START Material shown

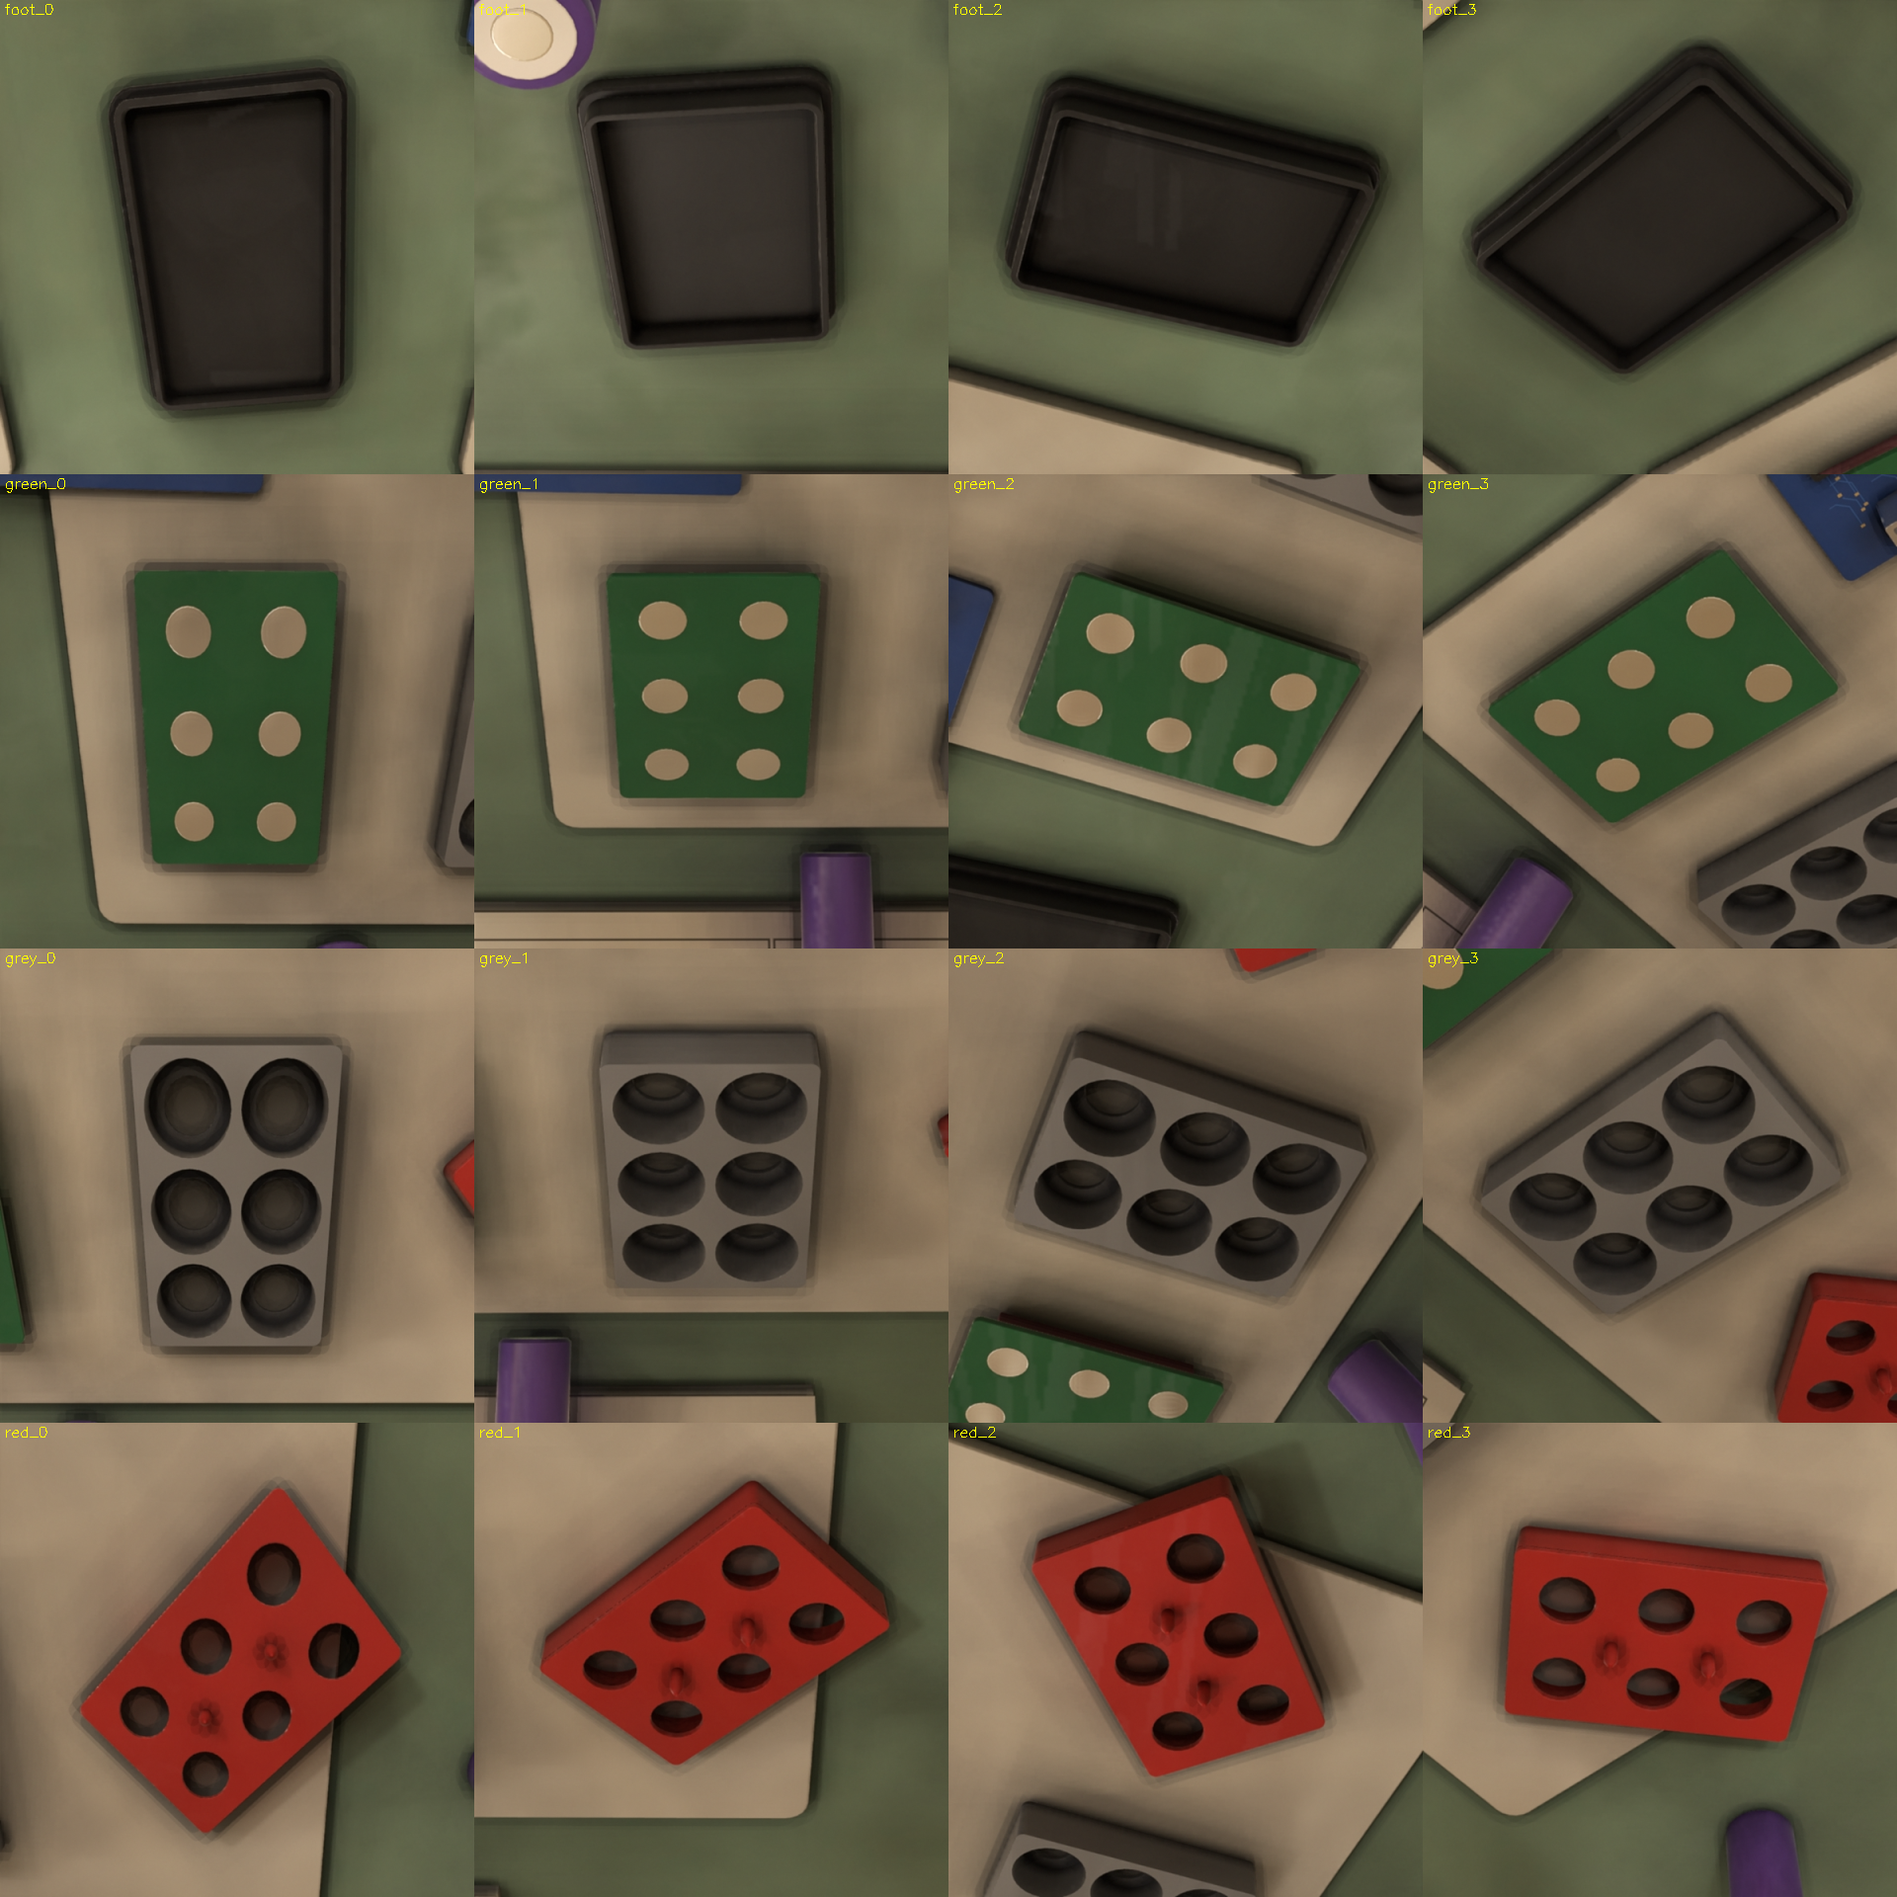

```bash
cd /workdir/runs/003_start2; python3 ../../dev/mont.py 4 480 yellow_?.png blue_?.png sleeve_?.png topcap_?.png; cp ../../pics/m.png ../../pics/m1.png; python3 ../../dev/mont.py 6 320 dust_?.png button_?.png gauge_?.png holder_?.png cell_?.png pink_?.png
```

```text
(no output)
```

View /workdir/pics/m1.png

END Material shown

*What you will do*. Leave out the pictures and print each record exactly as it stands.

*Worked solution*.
```bash
cd /workdir/runs/003_start2; python3 ../../dev/mont.py 4 480 yellow_?.png blue_?.png sleeve_?.png topcap_?.png; cp ../../pics/m.png ../../pics/m1.png; python3 ../../dev/mont.py 6 320 dust_?.png button_?.png gauge_?.png holder_?.png cell_?.png pink_?.png
```

```text
(no output)
```

View /workdir/pics/m1.png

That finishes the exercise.